Una reforma que dé cabida a todas las estrategias terapéuticas conocidas. Que permita la absorción en el sistema de salud de aquellas formas de terapia que han demostrado su eficacia. Una reforma que no suponga pérdidas desorbitadas cuando una molécula nueva no funcione. En una palabra, un sistema que no esté engullido por máquinas de hacer dinero. Mientras el control de la salud esté exclusivamente en manos de multinacionales, seguiremos teniendo fármacos peligrosos y médicos sobornados. Hacen falta cambios profundos a nivel de legislación, de organización, coordinación y de financiación de la investigación básica. Cambios que deben de ser pactados por gobiernos y empresas farmacéuticas. Cambios que hagan que el coste de un fármaco baje de los aproximadamente 300 millones de dólares hasta su entrada en el mercado (800 millones, si se pondera el gasto). Podría parecer una quimera conseguir esta transformación, aunque bastarían unas pocas medidas consensuadas para encontrar soluciones aceptables para todas las partes.
Una solución podría pasar por la existencia de agencias nacionales desde donde se coordinaran y gestionaran los ensayos clínicos.

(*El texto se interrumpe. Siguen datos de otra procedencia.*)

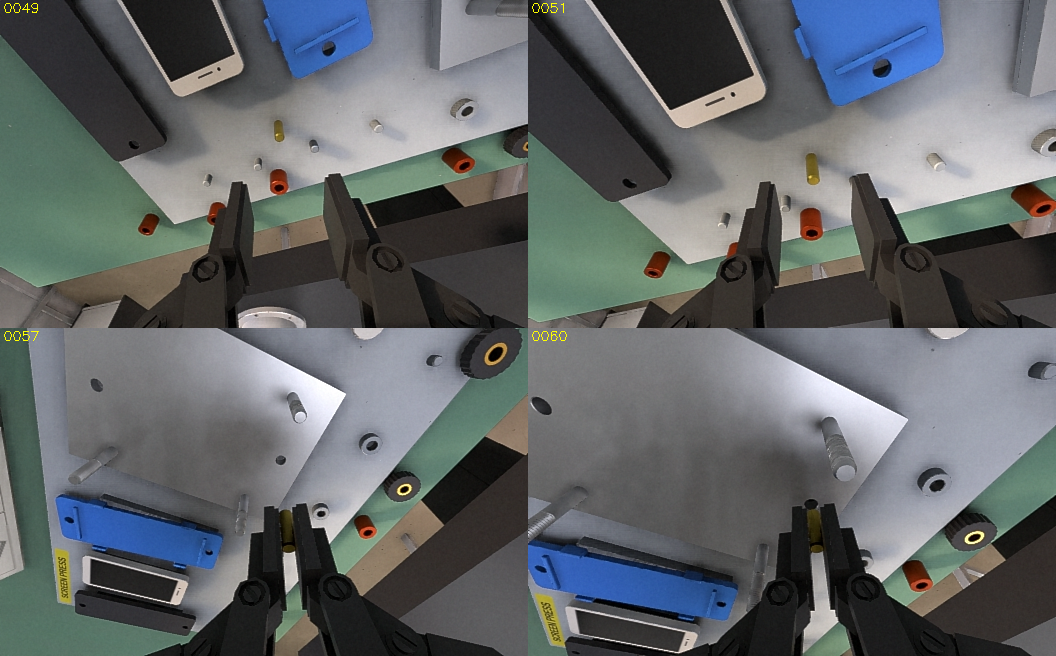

Eso ahorraría millones de dólares de ensayos clínicos y millones de dólares del mal llamado “marketing”. Otra medida podría consistir en la financiación enfocada para grupos de Centros de Investigación, de hospitales, de universidades públicas y privadas. Varios de estos grupos, trabajando durante unos años pueden aportar valiosa información sobre las cualidades de una determinada terapia.
Sería largo de explicar cómo se podría sanear el sistema de salud. Habría incluso alternativas a estas soluciones que mejorarían sustancialmente el sistema. La cuestión es si realmente interesa hacerlo y si los gobiernos nacionales tienen la fuerza suficiente como para negociar con gigantes económicos con ganancias astronómicas. Es posible que GSK y los otros grandes, como Pfizer, Johnson & Johnson, Novartis, Merck, etc., sólo quieran sentarse en la mesa de negociación cuando la debacle que se avecina para un sector enfermo se haga efectiva.